Die Geschäfte der Deutsche Börse Group liefen im dritten Quartal trotz mauer Sommermonate insgesamt etwas besser als von Analysten erwartet: ein leichter Umsatzanstieg von einem Prozent auf 504,3 Mio. Euro und der strenge Sparkurs ließen das operative Ergebnis (Ebit) vor Restrukturierungsaufwendungen um sieben Prozent auf 257,4 Mio. Euro steigen. Der bereinigte Überschuss kletterte um neun Prozent auf 171 Mio. Euro.

Analysten hatten lediglich mit einem Umsatz von 502 Mio. Euro gerechnet. Beim bereinigten Ebit hatten sie 240 Mio. Euro erwartet, beim Überschuss 139 Mio. Euro. Die Erholung der Weltwirtschaft habe die Volumina an den Kassa- und Terminmärkten trotz der weniger starken Kursschwankungen leicht steigen lassen, betonte die Börse. Allerdings schwächte sich die Dynamik im Vergleich zum lebhafteren zweiten Quartal wieder ab.

Wenig rosig sieht es weiterhin im US-Geschäft aus. Die Handelsvolumina an der International Securities Exchange (ISE) sanken im dritten Quartal um 36 Prozent. Als Gründe für die Misere nannte die Börse unter anderem regulatorische Hindernisse. Die mit der Terminbörse Eurex zusammengefasste ISE, der einzige größere Zukauf der vergangenen Jahre der Deutschen Börse, verliert schon seit längerem Marktanteile an Konkurrenten wie Nasdaq OMX, Nyse Euronext und CBOE. Sie graben der ISE mit Gebührensenkungen immer weiter das Wasser ab.

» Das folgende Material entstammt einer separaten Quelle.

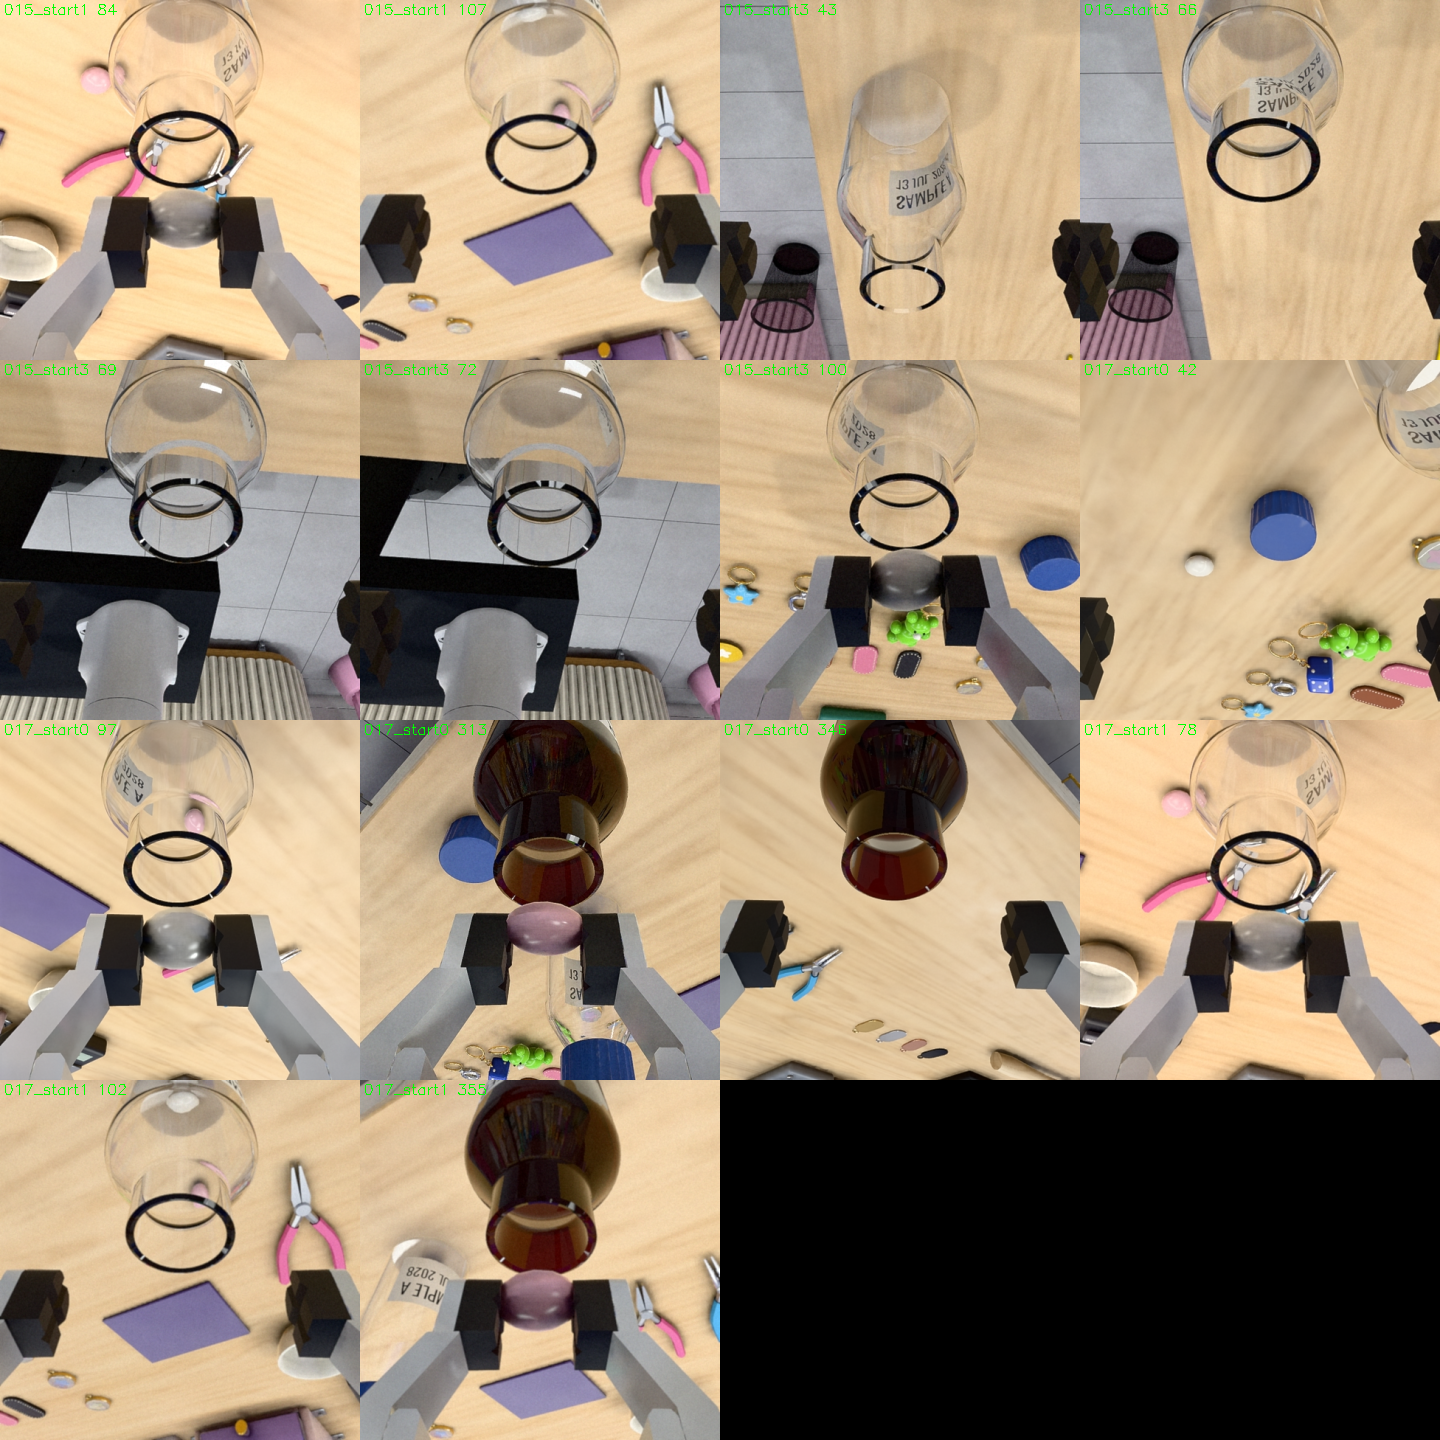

Bereits im Schlussquartal 2009 war der Börsenbetreiber wegen der Abschreibung auf die ISE in Höhe von 420 Mio. Euro erstmals in seiner Firmengeschichte in die roten Zahlen gerutscht. Daraufhin legte die Deutsche Börse ein Sparprogramm mit Stellenabbau auf. Das kostete allerdings weniger als gedacht. Deshalb senkte die Börse erneut ihre Prognose für die Kosten in 2010 und rechnet nun mit 1,15 Mrd. Euro - das sind rund 60 Mio. Euro weniger als bislang gedacht. Einige für 2011 geplante Sparmaßnahmen könnten bereits in diesem Jahr umgesetzt werden, hieß es.